Franz Sigel was born in November 18, 1824 in Sinsheim, Baden, Germany. He graduated from Military Academy in 1843 and became a leader of the Baden revolution with the rank of Colonel in the 1848 war.
He emigrated to the United States in 1852, residing in New York City where he taught school. In 1857 he moved to St. Louis and was director of the St. Louis public schools by 1860.
Shortly after the start of the Civil War, on May 4, 1861, he was commissioned colonel of the 3rd Missouri Infantry. He attracted many Germans to the Union and to antislavery causes. Organizing and recruiting an expedition to southwest Missouri, he fought in the Battle of Carthage and took part in the skirmish at Dug Springs.
At the Battle of Wilson's Creek that took place about 10 miles south west of Springfield, Missouri, Sigel divised a plan to divide the troops with Brig. Gen. Nathaniel Lyon leading a frontal attack and Sigel and his troops attacking from the rear. A problem arose when Sigel was reluctant to fire on the south's Third Louisiana Infantry led by Gen. Benjamin McCulloch due to the color of their grey uniforms, a color that was also used by some of the northern troops at the start of the war. Sigel and his men were overrun, defeated, and retreated in confusion. Gen. Lyon was killed on "Bloody Hill" on the same day, Sigel conducted a disorganized retreat of the all northern forces from the area, the Confederates, however, did not advance or overtake the retreating Union army.
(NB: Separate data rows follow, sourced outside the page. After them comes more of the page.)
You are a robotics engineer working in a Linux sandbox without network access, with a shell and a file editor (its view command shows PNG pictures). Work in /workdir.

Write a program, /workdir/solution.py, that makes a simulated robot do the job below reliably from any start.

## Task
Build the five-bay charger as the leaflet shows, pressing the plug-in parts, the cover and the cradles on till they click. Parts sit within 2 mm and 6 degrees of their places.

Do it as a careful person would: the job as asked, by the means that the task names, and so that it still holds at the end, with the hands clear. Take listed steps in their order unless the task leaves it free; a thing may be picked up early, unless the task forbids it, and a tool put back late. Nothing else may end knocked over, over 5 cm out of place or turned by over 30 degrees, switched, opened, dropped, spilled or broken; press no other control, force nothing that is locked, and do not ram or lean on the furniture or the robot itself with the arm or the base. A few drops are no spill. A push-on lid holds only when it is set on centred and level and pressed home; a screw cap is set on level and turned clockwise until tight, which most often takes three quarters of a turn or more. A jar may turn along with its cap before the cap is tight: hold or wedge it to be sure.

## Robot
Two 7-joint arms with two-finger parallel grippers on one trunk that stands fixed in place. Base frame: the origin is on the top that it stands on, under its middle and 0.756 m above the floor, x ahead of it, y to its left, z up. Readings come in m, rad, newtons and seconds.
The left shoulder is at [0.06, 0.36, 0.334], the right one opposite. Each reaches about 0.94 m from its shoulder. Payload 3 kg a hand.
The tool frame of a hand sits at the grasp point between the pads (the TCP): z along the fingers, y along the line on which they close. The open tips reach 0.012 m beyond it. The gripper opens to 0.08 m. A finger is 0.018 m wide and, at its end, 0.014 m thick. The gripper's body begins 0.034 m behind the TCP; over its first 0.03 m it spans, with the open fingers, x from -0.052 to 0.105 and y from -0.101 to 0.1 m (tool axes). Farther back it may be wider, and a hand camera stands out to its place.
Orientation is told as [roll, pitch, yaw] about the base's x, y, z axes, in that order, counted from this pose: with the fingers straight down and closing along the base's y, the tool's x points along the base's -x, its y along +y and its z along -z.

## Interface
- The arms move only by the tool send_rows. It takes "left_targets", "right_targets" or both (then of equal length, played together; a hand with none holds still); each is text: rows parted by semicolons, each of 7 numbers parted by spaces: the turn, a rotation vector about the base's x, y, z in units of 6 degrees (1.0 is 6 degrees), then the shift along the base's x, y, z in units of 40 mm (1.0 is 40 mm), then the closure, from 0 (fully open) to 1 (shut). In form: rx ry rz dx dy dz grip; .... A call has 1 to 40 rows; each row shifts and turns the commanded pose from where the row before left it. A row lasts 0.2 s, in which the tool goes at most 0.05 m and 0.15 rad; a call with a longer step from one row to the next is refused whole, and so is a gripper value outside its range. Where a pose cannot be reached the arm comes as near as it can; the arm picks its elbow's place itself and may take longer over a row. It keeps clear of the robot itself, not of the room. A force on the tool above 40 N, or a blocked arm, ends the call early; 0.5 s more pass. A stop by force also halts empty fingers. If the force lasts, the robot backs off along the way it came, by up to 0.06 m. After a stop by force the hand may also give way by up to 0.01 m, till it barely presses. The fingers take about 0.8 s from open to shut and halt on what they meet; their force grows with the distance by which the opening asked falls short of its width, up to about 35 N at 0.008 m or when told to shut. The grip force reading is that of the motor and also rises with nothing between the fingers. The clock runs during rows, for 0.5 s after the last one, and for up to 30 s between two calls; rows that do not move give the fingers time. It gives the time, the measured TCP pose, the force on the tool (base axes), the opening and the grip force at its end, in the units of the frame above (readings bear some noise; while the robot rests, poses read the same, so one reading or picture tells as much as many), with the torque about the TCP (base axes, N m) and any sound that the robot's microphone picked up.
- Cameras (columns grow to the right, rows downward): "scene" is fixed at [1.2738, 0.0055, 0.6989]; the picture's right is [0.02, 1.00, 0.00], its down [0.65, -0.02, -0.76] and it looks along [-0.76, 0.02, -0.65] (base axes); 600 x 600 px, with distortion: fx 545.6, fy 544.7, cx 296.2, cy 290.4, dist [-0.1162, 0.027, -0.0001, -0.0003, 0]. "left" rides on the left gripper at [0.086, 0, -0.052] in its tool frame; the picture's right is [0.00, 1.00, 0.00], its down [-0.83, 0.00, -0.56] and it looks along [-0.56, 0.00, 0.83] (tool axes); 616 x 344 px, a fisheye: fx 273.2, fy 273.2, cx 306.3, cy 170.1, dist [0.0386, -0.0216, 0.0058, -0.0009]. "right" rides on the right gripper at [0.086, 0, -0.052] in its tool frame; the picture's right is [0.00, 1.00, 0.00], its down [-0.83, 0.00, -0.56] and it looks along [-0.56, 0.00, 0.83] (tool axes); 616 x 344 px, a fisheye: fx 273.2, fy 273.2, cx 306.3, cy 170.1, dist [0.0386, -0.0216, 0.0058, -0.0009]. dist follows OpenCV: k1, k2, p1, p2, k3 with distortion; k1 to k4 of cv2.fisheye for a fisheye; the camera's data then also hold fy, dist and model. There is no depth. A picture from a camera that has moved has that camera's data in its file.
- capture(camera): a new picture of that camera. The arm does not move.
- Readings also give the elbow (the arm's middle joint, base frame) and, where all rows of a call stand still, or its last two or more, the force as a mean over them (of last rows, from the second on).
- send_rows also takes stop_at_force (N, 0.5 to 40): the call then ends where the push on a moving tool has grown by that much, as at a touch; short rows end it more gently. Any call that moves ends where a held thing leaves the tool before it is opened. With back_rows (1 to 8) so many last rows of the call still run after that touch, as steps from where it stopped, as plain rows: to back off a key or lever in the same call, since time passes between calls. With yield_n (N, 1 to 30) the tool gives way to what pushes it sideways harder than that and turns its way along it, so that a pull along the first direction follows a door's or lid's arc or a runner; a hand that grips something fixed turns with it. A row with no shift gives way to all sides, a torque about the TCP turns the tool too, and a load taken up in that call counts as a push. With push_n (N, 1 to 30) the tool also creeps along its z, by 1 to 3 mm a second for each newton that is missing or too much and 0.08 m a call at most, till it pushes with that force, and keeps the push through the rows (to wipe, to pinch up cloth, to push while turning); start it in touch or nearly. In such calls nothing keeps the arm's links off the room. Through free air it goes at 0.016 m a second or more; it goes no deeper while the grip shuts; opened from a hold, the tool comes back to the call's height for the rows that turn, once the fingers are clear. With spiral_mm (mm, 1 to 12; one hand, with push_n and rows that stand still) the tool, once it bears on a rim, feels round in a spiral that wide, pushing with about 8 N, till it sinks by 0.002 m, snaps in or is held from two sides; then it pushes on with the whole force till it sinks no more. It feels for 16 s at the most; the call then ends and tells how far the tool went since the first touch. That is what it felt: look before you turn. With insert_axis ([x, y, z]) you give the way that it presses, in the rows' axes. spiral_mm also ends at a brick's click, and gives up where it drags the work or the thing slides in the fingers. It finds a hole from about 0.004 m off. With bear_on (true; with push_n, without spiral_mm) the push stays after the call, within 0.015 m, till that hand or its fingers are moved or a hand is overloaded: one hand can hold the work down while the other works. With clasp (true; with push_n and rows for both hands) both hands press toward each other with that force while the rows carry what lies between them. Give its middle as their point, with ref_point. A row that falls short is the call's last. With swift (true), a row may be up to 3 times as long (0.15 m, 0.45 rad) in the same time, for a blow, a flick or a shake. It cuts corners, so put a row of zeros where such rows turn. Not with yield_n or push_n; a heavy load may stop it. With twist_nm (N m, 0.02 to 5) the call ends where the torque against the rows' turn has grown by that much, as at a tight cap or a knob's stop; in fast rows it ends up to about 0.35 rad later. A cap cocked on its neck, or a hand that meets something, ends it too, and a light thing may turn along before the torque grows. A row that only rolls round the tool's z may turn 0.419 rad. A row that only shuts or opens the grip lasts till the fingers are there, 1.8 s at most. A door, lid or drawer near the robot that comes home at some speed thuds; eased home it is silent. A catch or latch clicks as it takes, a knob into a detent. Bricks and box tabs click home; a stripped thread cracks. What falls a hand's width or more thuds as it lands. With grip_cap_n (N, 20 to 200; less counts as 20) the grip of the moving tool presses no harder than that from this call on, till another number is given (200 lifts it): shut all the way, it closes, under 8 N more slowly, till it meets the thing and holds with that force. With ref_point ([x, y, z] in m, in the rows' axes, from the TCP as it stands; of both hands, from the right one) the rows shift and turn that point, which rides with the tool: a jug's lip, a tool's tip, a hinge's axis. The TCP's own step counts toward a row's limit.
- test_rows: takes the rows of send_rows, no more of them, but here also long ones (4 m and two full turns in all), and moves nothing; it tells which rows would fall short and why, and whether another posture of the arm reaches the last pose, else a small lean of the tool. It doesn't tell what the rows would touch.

Sigel's finest performance was at the Battle Pea Ridge where he commanded two divisions and "personally directed the Union artillery in the defeat of Maj. Gen Earl Van Dorn on the 2nd day of the battle."He was promoted to major general on March 21, 1862.
Over the winter of 1862 - 63 he commanded the XI Corps, consisting primarily of German immigrant forces, but by this time, Sigel had acquired a reputation as an inept general, and the XI Corps saw no action but stayed in reserve during the Battle of Fredericksburg. In February, 1863, Sigel asked to be relieved and left the corps. 
He saw light duty in eastern Pennsylvania then in 1864 President Lincoln directed Secretary of War Edwin Stanton to place Sigel in command of the new Department of West Virginia. From this command he launched an invasion of the Shenandoah Valley, and was soundly defeated at the Battle of New Market on May 15, 1864.
He fought Lieut. Gen Jubal A. Early at Harper's Ferry but was soon afterwards replaced by Albion P. Howe and spent the rest of the war without an active command; resigning his commission on May 4, 1865.
Returning to New York City following the war, he was a newspaper editor; filled a variety of political positions and was a collector of internal revenue. In October 1887 President Grover Cleveland appointed him pension agent for the city of New York.
There are statues of Franz Sigel in Riverside Park, Manhatten and at Forest Park in St. Louis, Missouri. Several streets and towns are named after him, one naming in particular is of interest to the writer of this biography; Sigel Township in Brown County, Minnesota. Franz Sigel himself visited the town of New Ulm in Sigel Township in about 1873.
Franz Sigel died in New York in 1902 and was buried at Woodlawn Cemetery in the Bronx at New York City.